Inyang struggles to understand the insistence on claiming land back from water. “There’s plenty of land along Abeokuta road, free from water,” he says about the expanses to the north of the city, on the Lagos mainland. “Why are they not building this there?” It is a good question. Lagos’s islands teem with unoccupied luxury developments, priced out of the reach of all but the city’s richest, while multitudes continue to make do with slums and slum-like housing. The city desperately needs mass low-cost housing away from the Islands and Lekki peninsula. The last ambitious housing programme, comissioned when Lateef Jakande was Governor, is already three decades old. The state government estimates an existing shortage of five million homes, as well as an annual delivery of 200,000 houses to keep up with the population. It recently unveiled a programme to build, over the next two years, 1,000 apartments – a negligible attempt in light of reality.

Journalist Neuwirth is another sceptic. He has spent time living in and researching Lagos, and his second book, Shadow Cities: A Billion Squatters, A New Urban World, details his experiences living in four squatter communities on four continents. He worries about the “separateness” of developments like Eko Atlantic. “I’m not against rich people having housing but I don’t pretend that it will transform the rest of Lagos.” he tells me. “It doesn’t really constitute development for the masses of people. It’s not going to change the infrastructure on the mainland or the way traffic moves through Apapa. It’s simply one development for a very small percentage of the population.”

 

A Big Dream Needs Big Developers

Eko Atlantic City is plugged as a public-private partnership between the Lagos State Government and the Chagoury Group, which owns South Energyx. The Chagoury Group, with extensive interests in construction, real estate and hospitality, among other areas, was founded by brothers Gilbert and Ronald Chagoury. Gilbert, born in 1946 in Lagos, to Lebanese migrant parents, is the oldest of eight siblings. Together with younger brother Ronald he founded the Chagoury Group in 1971. He gained prominence in the early 1990s as a close friend of Nigeria’s military dictator Sani Abacha, and member of his circle of financial advisers and fixers. Philip Vasset, a French journalist and Chief Editor of the newsletter Africa Energy Intelligence, has described him as “the gatekeeper to Abacha’s presidency”.
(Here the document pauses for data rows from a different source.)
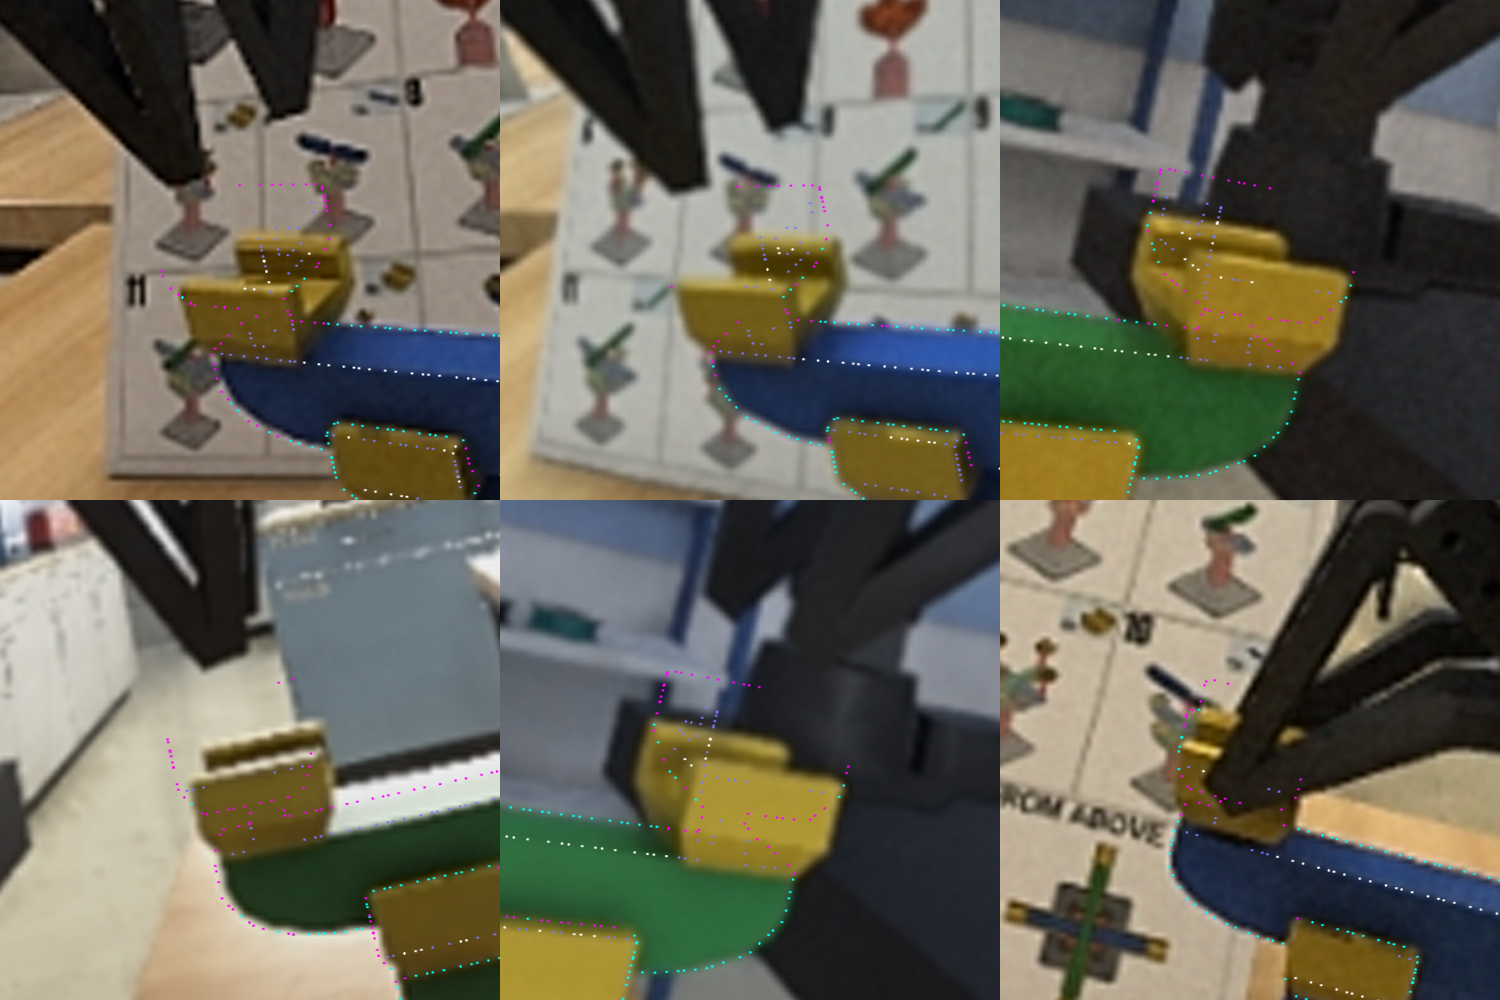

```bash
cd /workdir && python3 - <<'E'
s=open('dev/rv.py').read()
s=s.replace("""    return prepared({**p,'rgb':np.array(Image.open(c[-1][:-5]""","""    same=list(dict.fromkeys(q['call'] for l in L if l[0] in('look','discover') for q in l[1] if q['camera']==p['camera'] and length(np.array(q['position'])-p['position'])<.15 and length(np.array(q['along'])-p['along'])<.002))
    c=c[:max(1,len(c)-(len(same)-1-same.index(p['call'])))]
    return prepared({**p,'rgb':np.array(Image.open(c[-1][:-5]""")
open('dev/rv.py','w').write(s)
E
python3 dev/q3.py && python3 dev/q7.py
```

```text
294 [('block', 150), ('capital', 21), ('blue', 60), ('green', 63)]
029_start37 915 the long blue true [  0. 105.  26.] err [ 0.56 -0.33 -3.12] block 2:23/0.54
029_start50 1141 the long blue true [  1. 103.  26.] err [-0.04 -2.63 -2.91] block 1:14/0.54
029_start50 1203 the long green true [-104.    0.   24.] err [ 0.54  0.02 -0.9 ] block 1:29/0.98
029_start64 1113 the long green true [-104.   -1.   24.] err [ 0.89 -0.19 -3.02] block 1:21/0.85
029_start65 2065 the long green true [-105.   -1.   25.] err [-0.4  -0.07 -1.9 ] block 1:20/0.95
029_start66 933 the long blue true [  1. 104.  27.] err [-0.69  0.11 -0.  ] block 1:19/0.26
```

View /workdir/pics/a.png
Gilbert Chagoury’s knack for building high-profile relationships is legendary. He is also a close friend of Bill Clinton. In a fundraising document released by the Clinton Foundation in December 2008, Chagoury was listed in the class of donors who contributed between $1 million and $5 million. His closeness to Abacha won his construction companies several high-profile contracts in the 1990s, including Nigeria’s National Assembly Complex, the Nigerian Defence Academy, and the Federal Secretariat in Abuja. In the 1990s, the Chagoury Group, in partnership with the Federal Government of Nigeria, also developed a mass of land adjoining Ikoyi, named Banana Island. Property prices in Banana Island are the highest in Lagos, already one of the most expensive cities in the world.

Over the last decade, the Chagoury family has enjoyed a closeness to Bola Ahmed Tinubu, Lagos’s former Governor, and the most influential politician in southwestern Nigeria. HITECH, one of the construction firms in the Chagoury Group, is responsible for the Lekki-Epe Expressway, arguably the most ambitious construction project in Lagos since the Third Mainland Bridge, which opened in 1991 and which connects Ikoyi to the mainland.

 

Environmental Consideration

In September 2009, Eko Atlantic City was awarded a “Commitment Certificate” by the Clinton Globa lnitiative. The certificate recognises “commitments” by members of the Initiative, who create and implement innovative solutions to the world’s most pressing challenges.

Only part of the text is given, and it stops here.